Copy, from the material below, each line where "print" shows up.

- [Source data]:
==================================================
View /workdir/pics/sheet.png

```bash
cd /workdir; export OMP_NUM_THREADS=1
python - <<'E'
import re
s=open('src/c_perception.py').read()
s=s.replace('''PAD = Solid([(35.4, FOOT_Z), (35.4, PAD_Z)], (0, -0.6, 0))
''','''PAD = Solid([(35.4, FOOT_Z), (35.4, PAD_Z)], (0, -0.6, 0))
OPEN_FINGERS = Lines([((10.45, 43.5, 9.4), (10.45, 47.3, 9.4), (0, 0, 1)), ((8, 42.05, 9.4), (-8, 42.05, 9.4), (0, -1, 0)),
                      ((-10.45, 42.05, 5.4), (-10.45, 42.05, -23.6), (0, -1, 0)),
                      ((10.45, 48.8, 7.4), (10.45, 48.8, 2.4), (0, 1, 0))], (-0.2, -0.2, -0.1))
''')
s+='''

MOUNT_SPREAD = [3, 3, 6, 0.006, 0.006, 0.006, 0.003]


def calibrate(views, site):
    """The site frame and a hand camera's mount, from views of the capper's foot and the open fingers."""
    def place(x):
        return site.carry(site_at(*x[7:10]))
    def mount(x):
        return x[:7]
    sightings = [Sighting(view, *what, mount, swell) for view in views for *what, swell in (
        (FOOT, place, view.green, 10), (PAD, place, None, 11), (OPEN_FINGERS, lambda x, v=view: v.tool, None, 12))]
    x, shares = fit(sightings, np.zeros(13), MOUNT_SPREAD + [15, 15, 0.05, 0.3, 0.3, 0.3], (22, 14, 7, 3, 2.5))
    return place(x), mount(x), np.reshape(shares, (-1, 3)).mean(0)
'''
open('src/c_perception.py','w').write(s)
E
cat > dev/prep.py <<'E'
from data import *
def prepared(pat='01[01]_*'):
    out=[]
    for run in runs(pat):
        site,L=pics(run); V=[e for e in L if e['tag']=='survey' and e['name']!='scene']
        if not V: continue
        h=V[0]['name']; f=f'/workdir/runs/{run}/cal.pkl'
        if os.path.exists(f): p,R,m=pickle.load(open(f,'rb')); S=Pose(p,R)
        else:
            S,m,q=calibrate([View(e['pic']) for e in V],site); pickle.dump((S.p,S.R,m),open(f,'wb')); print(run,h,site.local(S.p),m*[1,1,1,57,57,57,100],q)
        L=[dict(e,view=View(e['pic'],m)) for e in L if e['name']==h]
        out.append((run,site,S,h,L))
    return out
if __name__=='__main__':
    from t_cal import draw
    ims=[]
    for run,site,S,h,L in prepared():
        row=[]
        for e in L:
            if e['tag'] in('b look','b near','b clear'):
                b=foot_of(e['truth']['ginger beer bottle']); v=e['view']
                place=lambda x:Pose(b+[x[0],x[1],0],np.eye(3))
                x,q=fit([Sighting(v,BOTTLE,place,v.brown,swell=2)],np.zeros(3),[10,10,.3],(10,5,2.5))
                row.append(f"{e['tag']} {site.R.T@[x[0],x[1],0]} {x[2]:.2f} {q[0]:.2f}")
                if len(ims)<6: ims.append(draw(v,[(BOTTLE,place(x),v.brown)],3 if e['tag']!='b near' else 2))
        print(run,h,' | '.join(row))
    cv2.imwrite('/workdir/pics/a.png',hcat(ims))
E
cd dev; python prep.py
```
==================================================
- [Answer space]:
            S,m,q=calibrate([View(e['pic']) for e in V],site); pickle.dump((S.p,S.R,m),open(f,'wb')); print(run,h,site.local(S.p),m*[1,1,1,57,57,57,100],q)
        print(run,h,' | '.join(row))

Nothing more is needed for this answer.